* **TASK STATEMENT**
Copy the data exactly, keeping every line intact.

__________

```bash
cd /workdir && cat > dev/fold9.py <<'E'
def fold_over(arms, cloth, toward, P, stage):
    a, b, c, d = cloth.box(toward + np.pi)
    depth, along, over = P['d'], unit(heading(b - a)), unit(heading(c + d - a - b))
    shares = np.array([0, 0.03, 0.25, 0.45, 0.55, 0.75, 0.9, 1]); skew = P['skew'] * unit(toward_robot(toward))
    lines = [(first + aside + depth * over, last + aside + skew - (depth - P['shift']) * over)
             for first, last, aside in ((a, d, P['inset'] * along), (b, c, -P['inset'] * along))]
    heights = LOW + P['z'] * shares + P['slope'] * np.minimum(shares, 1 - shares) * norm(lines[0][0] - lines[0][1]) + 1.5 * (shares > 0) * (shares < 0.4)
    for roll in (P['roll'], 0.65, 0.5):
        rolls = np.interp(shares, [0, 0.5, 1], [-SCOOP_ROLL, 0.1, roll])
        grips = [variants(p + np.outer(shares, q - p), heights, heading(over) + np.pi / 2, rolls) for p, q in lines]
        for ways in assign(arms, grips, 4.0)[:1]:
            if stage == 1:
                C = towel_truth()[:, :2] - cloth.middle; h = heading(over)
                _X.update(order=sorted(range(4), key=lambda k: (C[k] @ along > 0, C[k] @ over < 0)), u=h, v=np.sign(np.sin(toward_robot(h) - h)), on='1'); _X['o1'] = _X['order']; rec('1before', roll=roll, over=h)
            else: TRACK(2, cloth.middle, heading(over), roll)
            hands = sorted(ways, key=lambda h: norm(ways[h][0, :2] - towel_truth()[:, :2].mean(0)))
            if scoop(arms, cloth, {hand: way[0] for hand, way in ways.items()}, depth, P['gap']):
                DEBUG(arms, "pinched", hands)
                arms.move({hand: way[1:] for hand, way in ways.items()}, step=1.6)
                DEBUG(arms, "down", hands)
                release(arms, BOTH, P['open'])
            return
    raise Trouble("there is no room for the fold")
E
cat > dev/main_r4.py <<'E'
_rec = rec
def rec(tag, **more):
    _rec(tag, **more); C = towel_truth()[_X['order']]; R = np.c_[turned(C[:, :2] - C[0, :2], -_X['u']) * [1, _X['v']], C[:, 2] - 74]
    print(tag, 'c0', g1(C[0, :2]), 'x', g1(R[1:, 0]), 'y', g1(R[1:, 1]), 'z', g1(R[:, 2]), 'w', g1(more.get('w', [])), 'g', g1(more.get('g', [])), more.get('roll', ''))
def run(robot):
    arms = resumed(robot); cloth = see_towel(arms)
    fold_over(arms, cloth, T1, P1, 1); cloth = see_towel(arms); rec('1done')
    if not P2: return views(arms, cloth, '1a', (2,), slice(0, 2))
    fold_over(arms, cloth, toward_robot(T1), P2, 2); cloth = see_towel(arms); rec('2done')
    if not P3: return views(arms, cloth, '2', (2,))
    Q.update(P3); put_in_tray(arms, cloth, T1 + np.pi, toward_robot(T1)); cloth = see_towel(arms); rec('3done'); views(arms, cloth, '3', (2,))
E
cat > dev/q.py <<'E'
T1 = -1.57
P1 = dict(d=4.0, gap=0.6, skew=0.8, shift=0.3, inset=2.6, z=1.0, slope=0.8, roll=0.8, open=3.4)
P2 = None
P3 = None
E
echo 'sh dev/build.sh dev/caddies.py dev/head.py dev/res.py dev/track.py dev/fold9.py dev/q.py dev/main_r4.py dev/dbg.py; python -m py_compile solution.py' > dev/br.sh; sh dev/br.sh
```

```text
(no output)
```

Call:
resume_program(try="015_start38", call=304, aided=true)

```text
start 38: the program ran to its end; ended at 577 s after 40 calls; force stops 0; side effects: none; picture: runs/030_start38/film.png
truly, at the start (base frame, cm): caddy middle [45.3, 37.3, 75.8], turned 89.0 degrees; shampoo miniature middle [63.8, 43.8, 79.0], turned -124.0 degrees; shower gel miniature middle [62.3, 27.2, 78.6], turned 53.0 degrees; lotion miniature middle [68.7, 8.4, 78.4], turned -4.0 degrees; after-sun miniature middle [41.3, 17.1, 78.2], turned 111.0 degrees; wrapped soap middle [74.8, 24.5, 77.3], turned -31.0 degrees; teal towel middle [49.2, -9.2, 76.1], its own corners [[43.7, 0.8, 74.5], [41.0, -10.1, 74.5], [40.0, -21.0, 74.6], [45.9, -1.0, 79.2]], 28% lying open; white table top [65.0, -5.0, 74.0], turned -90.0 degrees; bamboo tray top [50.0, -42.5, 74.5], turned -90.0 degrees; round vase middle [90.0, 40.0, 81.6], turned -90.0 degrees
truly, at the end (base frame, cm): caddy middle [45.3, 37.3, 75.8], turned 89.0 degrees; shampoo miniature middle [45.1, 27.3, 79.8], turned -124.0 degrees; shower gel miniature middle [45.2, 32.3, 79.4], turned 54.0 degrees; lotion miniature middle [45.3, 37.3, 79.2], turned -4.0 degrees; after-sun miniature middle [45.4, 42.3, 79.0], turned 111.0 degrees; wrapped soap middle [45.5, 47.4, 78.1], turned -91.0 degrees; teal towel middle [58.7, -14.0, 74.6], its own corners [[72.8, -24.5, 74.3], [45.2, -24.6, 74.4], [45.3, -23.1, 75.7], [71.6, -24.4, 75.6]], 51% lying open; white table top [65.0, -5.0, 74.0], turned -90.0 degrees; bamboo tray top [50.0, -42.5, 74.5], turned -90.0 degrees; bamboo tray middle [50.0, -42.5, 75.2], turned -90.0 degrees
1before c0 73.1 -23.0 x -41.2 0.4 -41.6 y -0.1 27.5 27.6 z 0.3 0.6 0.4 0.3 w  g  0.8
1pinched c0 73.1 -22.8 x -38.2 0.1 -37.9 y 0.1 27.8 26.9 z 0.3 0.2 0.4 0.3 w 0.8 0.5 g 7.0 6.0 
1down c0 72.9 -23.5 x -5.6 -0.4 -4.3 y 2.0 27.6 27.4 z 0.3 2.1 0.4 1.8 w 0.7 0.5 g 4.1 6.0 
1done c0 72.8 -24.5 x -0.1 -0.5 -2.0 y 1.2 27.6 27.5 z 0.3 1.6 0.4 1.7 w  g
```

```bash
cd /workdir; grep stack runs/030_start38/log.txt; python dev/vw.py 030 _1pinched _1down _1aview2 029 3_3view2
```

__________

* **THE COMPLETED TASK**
```bash
cd /workdir && cat > dev/fold9.py <<'E'
def fold_over(arms, cloth, toward, P, stage):
    a, b, c, d = cloth.box(toward + np.pi)
    depth, along, over = P['d'], unit(heading(b - a)), unit(heading(c + d - a - b))
    shares = np.array([0, 0.03, 0.25, 0.45, 0.55, 0.75, 0.9, 1]); skew = P['skew'] * unit(toward_robot(toward))
    lines = [(first + aside + depth * over, last + aside + skew - (depth - P['shift']) * over)
             for first, last, aside in ((a, d, P['inset'] * along), (b, c, -P['inset'] * along))]
    heights = LOW + P['z'] * shares + P['slope'] * np.minimum(shares, 1 - shares) * norm(lines[0][0] - lines[0][1]) + 1.5 * (shares > 0) * (shares < 0.4)
    for roll in (P['roll'], 0.65, 0.5):
        rolls = np.interp(shares, [0, 0.5, 1], [-SCOOP_ROLL, 0.1, roll])
        grips = [variants(p + np.outer(shares, q - p), heights, heading(over) + np.pi / 2, rolls) for p, q in lines]
        for ways in assign(arms, grips, 4.0)[:1]:
            if stage == 1:
                C = towel_truth()[:, :2] - cloth.middle; h = heading(over)
                _X.update(order=sorted(range(4), key=lambda k: (C[k] @ along > 0, C[k] @ over < 0)), u=h, v=np.sign(np.sin(toward_robot(h) - h)), on='1'); _X['o1'] = _X['order']; rec('1before', roll=roll, over=h)
            else: TRACK(2, cloth.middle, heading(over), roll)
            hands = sorted(ways, key=lambda h: norm(ways[h][0, :2] - towel_truth()[:, :2].mean(0)))
            if scoop(arms, cloth, {hand: way[0] for hand, way in ways.items()}, depth, P['gap']):
                DEBUG(arms, "pinched", hands)
                arms.move({hand: way[1:] for hand, way in ways.items()}, step=1.6)
                DEBUG(arms, "down", hands)
                release(arms, BOTH, P['open'])
            return
    raise Trouble("there is no room for the fold")
E
cat > dev/main_r4.py <<'E'
_rec = rec
def rec(tag, **more):
    _rec(tag, **more); C = towel_truth()[_X['order']]; R = np.c_[turned(C[:, :2] - C[0, :2], -_X['u']) * [1, _X['v']], C[:, 2] - 74]
    print(tag, 'c0', g1(C[0, :2]), 'x', g1(R[1:, 0]), 'y', g1(R[1:, 1]), 'z', g1(R[:, 2]), 'w', g1(more.get('w', [])), 'g', g1(more.get('g', [])), more.get('roll', ''))
def run(robot):
    arms = resumed(robot); cloth = see_towel(arms)
    fold_over(arms, cloth, T1, P1, 1); cloth = see_towel(arms); rec('1done')
    if not P2: return views(arms, cloth, '1a', (2,), slice(0, 2))
    fold_over(arms, cloth, toward_robot(T1), P2, 2); cloth = see_towel(arms); rec('2done')
    if not P3: return views(arms, cloth, '2', (2,))
    Q.update(P3); put_in_tray(arms, cloth, T1 + np.pi, toward_robot(T1)); cloth = see_towel(arms); rec('3done'); views(arms, cloth, '3', (2,))
E
cat > dev/q.py <<'E'
T1 = -1.57
P1 = dict(d=4.0, gap=0.6, skew=0.8, shift=0.3, inset=2.6, z=1.0, slope=0.8, roll=0.8, open=3.4)
P2 = None
P3 = None
E
echo 'sh dev/build.sh dev/caddies.py dev/head.py dev/res.py dev/track.py dev/fold9.py dev/q.py dev/main_r4.py dev/dbg.py; python -m py_compile solution.py' > dev/br.sh; sh dev/br.sh
```

```text
(no output)
```

Call:
resume_program(try="015_start38", call=304, aided=true)

```text
start 38: the program ran to its end; ended at 577 s after 40 calls; force stops 0; side effects: none; picture: runs/030_start38/film.png
truly, at the start (base frame, cm): caddy middle [45.3, 37.3, 75.8], turned 89.0 degrees; shampoo miniature middle [63.8, 43.8, 79.0], turned -124.0 degrees; shower gel miniature middle [62.3, 27.2, 78.6], turned 53.0 degrees; lotion miniature middle [68.7, 8.4, 78.4], turned -4.0 degrees; after-sun miniature middle [41.3, 17.1, 78.2], turned 111.0 degrees; wrapped soap middle [74.8, 24.5, 77.3], turned -31.0 degrees; teal towel middle [49.2, -9.2, 76.1], its own corners [[43.7, 0.8, 74.5], [41.0, -10.1, 74.5], [40.0, -21.0, 74.6], [45.9, -1.0, 79.2]], 28% lying open; white table top [65.0, -5.0, 74.0], turned -90.0 degrees; bamboo tray top [50.0, -42.5, 74.5], turned -90.0 degrees; round vase middle [90.0, 40.0, 81.6], turned -90.0 degrees
truly, at the end (base frame, cm): caddy middle [45.3, 37.3, 75.8], turned 89.0 degrees; shampoo miniature middle [45.1, 27.3, 79.8], turned -124.0 degrees; shower gel miniature middle [45.2, 32.3, 79.4], turned 54.0 degrees; lotion miniature middle [45.3, 37.3, 79.2], turned -4.0 degrees; after-sun miniature middle [45.4, 42.3, 79.0], turned 111.0 degrees; wrapped soap middle [45.5, 47.4, 78.1], turned -91.0 degrees; teal towel middle [58.7, -14.0, 74.6], its own corners [[72.8, -24.5, 74.3], [45.2, -24.6, 74.4], [45.3, -23.1, 75.7], [71.6, -24.4, 75.6]], 51% lying open; white table top [65.0, -5.0, 74.0], turned -90.0 degrees; bamboo tray top [50.0, -42.5, 74.5], turned -90.0 degrees; bamboo tray middle [50.0, -42.5, 75.2], turned -90.0 degrees
1before c0 73.1 -23.0 x -41.2 0.4 -41.6 y -0.1 27.5 27.6 z 0.3 0.6 0.4 0.3 w  g  0.8
1pinched c0 73.1 -22.8 x -38.2 0.1 -37.9 y 0.1 27.8 26.9 z 0.3 0.2 0.4 0.3 w 0.8 0.5 g 7.0 6.0 
1down c0 72.9 -23.5 x -5.6 -0.4 -4.3 y 2.0 27.6 27.4 z 0.3 2.1 0.4 1.8 w 0.7 0.5 g 4.1 6.0 
1done c0 72.8 -24.5 x -0.1 -0.5 -2.0 y 1.2 27.6 27.5 z 0.3 1.6 0.4 1.7 w  g
```

```bash
cd /workdir; grep stack runs/030_start38/log.txt; python dev/vw.py 030 _1pinched _1down _1aview2 029 3_3view2
```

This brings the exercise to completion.